May 2016.  Those memoranda should also provide proposals regarding the timing, nature and scope of discovery.   I will then hold a face to face conference with counsel on Tuesday 31 May 2016 at 9 am (one hour allocated).

[34]     The  plaintiff  will  not  be  required  to  serve  its  briefs  in  final  form  until discovery and inspection have been completed.

[35]     At this stage I do not propose to determine the existing application for further particulars.   It may provide a convenient means of determining any remaining concerns about particulars once the plaintiff has served its briefs.

The application for an order that the issues raised by the proceeding are to be determined in accordance with the law of Barbados

[36]     This  aspect  of  the  application  effectively  seeks  the  determination  of  a separate question before trial.  The Court has the power under r 10.15 of the High Court Rules to direct that this occur.

[37]     The issue arises in the present case because the plaintiff alleges in the second cause of action that the applicable law is that of either Florida or Barbados.   The third cause of action does not contain a similar allegation, but the plaintiff seeks interest on the judgment sum in accordance with the law of Florida.  The fourth and fifth causes of action are plainly based on the law of Barbados because they allege that the defendants breached their statutory obligations under Barbados legislation that is similar to the Companies Act 1993 in New Zealand.

[38]     The  parties  to  a  dispute  often  consider  that  determination  of  a  separate question before trial will refine the issues in dispute and thereby shorten the substantive trial.   In practice, however, that outcome is rarely achieved.   The determination of a separate question often results in the parties engaging in a “mini trial” that requires extensive evidence to be called.  Much of that evidence will also need to be led at the substantive trial regardless of the outcome of the separate question.   The process can therefore cause significant inconvenience to witnesses and add greatly to the overall cost of the proceeding.  Furthermore, the determination creates appeal rights that can easily derail the proceeding and add further to its cost. The process may therefore produce the opposite effect to that anticipated by the parties.   These concerns lead the Court to exercise the power under r 10.15 in a cautious manner.

[39]     I see no discernible benefit in holding a separate trial to determine which law should apply for the purposes of the second and third causes of action.  That process would require the parties to call extensive evidence regarding the circumstances in which they came to deal with each other.  They will need to call that evidence at the substantive trial regardless of the answer given in respect of the separate question. Determination  of  the  separate  question  is  therefore  unlikely  to  shorten  the

substantive trial to any great degree.  The prospect that the unsuccessful party may exercise rights of appeal is also extremely unpalatable.

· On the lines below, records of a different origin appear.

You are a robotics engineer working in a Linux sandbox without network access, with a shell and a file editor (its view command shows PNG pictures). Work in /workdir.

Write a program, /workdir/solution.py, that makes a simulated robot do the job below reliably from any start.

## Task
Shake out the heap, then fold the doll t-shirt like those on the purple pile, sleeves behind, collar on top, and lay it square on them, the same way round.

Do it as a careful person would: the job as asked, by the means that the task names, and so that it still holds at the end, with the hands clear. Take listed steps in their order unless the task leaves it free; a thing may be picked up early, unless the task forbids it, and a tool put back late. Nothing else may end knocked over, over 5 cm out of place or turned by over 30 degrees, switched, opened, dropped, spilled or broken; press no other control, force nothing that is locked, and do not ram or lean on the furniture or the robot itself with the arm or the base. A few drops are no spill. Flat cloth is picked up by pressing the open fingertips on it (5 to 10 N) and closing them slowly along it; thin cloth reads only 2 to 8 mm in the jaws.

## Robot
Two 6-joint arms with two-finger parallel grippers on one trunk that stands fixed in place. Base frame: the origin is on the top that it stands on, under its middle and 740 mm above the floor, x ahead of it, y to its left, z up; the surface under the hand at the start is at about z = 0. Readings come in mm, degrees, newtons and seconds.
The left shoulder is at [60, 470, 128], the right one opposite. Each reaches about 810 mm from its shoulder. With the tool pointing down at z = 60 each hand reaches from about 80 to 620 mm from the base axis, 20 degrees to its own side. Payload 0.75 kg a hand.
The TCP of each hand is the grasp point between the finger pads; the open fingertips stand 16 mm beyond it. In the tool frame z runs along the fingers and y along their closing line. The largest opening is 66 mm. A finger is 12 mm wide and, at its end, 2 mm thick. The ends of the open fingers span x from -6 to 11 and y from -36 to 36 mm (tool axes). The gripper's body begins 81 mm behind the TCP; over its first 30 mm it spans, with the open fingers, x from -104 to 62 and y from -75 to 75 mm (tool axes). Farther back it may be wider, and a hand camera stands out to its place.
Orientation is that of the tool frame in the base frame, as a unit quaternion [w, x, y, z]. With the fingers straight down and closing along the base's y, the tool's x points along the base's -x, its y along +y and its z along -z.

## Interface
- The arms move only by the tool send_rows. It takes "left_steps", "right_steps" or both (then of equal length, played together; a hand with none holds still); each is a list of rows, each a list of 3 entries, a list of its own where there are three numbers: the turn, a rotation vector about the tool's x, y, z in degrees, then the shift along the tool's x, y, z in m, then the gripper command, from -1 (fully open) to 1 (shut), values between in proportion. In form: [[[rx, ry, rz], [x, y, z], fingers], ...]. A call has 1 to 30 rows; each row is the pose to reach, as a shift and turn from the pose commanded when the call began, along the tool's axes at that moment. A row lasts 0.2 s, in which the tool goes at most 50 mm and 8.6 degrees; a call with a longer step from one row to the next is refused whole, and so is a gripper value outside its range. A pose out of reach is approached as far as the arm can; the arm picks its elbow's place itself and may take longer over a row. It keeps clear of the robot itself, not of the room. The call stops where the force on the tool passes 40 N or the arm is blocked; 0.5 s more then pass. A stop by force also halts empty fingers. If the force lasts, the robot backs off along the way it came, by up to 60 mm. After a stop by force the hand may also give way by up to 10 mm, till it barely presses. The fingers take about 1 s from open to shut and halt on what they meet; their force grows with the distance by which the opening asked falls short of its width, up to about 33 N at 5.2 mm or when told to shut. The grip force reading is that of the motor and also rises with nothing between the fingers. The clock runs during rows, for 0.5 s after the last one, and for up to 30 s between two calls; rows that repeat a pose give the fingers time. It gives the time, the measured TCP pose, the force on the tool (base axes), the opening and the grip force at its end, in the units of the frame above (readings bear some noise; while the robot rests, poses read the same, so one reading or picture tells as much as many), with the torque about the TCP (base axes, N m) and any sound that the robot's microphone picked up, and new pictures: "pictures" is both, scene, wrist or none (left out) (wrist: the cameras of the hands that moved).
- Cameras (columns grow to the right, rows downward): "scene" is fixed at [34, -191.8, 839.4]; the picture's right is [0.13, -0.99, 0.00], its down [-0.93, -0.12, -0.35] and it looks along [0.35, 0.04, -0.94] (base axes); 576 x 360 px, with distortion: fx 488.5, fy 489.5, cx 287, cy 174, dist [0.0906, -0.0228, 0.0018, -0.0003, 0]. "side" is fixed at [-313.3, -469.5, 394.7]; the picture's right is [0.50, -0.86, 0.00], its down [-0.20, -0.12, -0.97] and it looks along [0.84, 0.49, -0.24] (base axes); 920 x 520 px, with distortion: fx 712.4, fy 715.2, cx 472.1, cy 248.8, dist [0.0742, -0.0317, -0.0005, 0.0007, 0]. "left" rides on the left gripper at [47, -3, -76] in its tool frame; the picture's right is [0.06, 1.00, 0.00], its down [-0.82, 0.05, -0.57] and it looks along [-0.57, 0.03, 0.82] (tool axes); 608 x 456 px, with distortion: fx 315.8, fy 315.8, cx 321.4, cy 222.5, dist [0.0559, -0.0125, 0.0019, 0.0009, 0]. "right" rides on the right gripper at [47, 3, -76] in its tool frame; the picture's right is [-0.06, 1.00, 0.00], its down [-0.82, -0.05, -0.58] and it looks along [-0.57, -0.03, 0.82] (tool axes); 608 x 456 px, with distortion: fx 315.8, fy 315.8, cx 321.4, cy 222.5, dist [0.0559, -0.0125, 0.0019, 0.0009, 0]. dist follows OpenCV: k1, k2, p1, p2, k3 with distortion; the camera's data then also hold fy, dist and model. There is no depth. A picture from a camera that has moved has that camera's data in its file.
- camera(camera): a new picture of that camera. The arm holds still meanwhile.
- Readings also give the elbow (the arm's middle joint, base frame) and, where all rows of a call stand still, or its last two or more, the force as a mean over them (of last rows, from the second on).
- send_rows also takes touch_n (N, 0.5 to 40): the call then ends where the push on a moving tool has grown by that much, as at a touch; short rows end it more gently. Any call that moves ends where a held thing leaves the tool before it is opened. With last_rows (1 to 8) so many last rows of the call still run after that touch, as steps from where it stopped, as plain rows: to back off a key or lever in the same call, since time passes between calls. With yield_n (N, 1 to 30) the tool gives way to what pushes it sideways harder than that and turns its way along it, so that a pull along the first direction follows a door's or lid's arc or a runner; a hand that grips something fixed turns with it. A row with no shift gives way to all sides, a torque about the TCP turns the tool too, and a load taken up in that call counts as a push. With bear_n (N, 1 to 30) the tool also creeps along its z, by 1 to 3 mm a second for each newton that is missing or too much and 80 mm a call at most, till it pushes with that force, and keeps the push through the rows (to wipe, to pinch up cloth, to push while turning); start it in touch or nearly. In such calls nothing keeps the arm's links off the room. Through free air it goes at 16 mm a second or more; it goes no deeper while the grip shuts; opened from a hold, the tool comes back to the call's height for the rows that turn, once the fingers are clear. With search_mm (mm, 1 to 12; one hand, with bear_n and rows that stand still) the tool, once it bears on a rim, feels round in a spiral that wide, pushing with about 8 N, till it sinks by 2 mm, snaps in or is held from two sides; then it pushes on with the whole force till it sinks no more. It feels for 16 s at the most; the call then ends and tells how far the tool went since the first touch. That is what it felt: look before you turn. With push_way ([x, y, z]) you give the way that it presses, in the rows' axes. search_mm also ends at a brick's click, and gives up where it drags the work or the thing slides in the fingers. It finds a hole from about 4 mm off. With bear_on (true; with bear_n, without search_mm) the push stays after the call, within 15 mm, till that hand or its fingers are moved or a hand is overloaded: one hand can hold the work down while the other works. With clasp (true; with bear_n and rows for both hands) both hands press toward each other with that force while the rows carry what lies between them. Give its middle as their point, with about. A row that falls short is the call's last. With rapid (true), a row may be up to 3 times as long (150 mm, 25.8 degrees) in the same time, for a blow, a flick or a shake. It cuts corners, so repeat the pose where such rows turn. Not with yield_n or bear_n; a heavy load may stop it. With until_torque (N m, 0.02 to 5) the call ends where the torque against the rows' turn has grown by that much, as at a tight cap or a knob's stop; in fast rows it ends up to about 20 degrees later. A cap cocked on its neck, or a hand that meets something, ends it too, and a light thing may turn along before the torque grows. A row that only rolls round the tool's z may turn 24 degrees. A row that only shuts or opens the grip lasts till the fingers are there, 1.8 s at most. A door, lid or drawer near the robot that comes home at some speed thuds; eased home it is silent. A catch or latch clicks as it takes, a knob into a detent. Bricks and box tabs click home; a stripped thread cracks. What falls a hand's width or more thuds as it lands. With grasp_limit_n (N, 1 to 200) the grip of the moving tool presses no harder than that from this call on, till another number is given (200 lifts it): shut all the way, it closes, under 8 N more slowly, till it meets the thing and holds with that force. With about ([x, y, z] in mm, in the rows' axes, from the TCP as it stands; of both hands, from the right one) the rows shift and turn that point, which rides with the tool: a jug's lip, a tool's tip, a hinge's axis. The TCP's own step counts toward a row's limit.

[40]     For these reasons I decline to direct that this issue be tried as a separate question.

Confirmation that the trial and case management of this proceeding is to be conducted in accordance with the law of New Zealand

[41]     There is no dispute regarding this issue.  The proceeding was issued in New Zealand,  and  it  will  be  managed  and  tried  in  accordance  with  the  procedure prescribed by the High Court Rules.

Next event

[42]      The next event in this proceeding will be the face to face conference on 31

May 2016 at 9 am.

Costs

[43]     Costs at this stage are reserved.